Parte das comemorações pelo dia internacional da mulher, o lançamento do livro Mulheres negras do Brasil(Editoras Senac) significa para os organizadores da obra, Schuma Schumaher e Érico Vital Brazil, “um profundo mergulho em contundentes silêncios da historiografia brasileira”. À época das comemorações pelos 500 anos do Brasil, lembra Schuma, a idéia era fazer uma publicação que trouxesse à luz a participação das mulheres nos cinco séculos de história do país.
“Pensávamos em fazer um levantamento sobre o papel das mulheres em nossa história e dar visibilidade a essas contribuições. A primeira idéia foi fazer um dicionário que agrupasse biografias de mulheres de diferentes segmentos. Logo nos deparamos com as dificuldades em encontrar biografias ou quaisquer registros de mulheres negras. As informações disponíveis não batiam. Então decidimos que estava na hora de ir buscar essas referências e dar visibilidade a elas”, diz Schuma.
Depois de lançar, ainda em 2000, o Dicionário Mulheres do Brasil — de 1500 até a Atualidade, Schuma Schumaher e Érico Vital Brazil resolveram fazer um livro, não mais no formato de dicionário, mas que fizesse um relato histórico dos 500 anos das mulheres negras no Brasil. Assim foi concebida a obra, que começa na África, em 1450, e mostra como as mulheres negras foram arrastadas de suas pátrias e levadas para o novo mundo. Neste primeiro capítulo, o livro fala também da bula papal de 1454, documento no qual o papa Nicolau V autorizava a escravização de pagãos.

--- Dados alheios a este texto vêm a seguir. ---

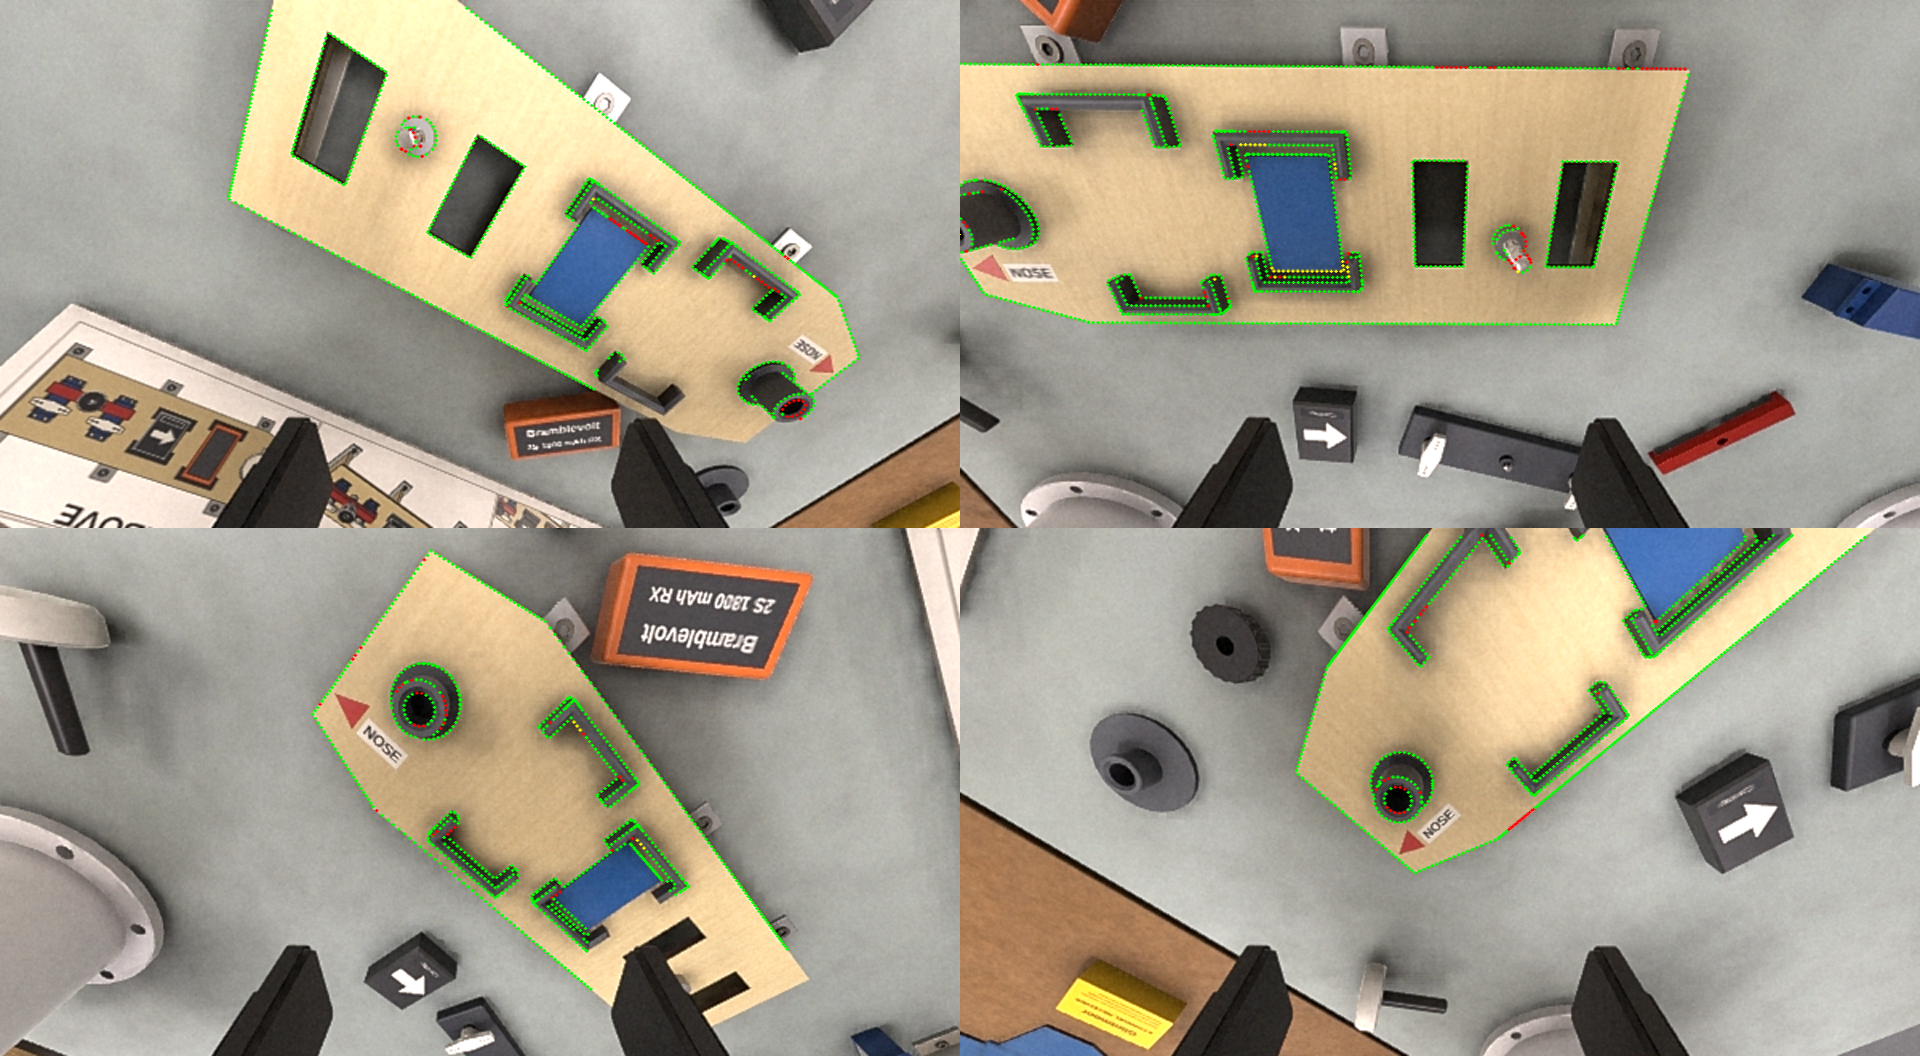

Os outros três capítulos trazem o leitor até os dias atuais, apresentando cerca de 950 reproduções selecionadas entre os mais de 10 mil documentos iconográficos pesquisados, incluindo pinturas a óleo, aquarelas, gravuras, desenhos e fotografias. Além dos dados pessoais que conseguiram reunir, os organizadores narram alguns fatos e processos sociais relativos às mulheres afro-descendentes, muitos deles ainda inéditos na historiografia.
Ao ler os capítulos Abolindo o império e República das mulheres, e ver o papel que as mulheres negras desempenhavam tanto no império quanto nos cem anos que se seguiram à proclamação da República, o leitor vai perceber o quanto elas avançaram em termos de direitos. “Houve avanço porque as mulheres negras atuaram com força e competência, até conseguirem reverter a posição de escravidão e de submissão”, afirma Schuma.
Uma das mais atuantes feministas no cenário nacional, Schuma lembra que houve um tempo em que o feminismo, que dizia “somos todas iguais”, não percebia as diferenças. “Fomos percebendo as especificidades e que não éramos todas iguais. Se o propósito era a busca de direitos iguais, então era necessário olhar as diferenças”, observa.
Atualmente, segundo ela, o feminismo já incorporou em sua agenda a questão da superação do racismo. “Não diria que, na prática, isso já aconteceu totalmente. A ausência de mulheres negras é tão naturalizada e incorporada neste cenário embranquecido, que elas ainda não protagonizam discussões importantes. Mas é claro que houve um grande avanço”, conclui.
Para a autora, este avanço fica bem claro no último capítulo do livro – Rasgando os panos – que apresenta as mulheres negras no mundo da política e sua participação no movimento negro nas últimas três décadas, na cultura (artesanato, dança e literatura) e nos esportes.
O livro estará disponível para compra em todas as livrarias a partir do dia 14 de março.
Schuma Schumaher é pedagoga, especialista em Orientação Educacional e Administração Escolar. Integra o Movimento Feminista desde 1978. Foi Secretária Executiva e Diretora de Articulação Política do Conselho Nacional dos Direitos da Mulher (1985-88). Atualmente é Coordenadora Executiva da Organização Não Governamental Feminista- REDEH – Rede de Desenvolvimento Humano. Em 2004 recebeu o prêmio de Mulher do Ano (Diploma Bertha Lutz) concedido pelo Senado Federal e foi uma das 52 mulheres brasileiras indicadas ao Prêmio Nobel da Paz, em 2005.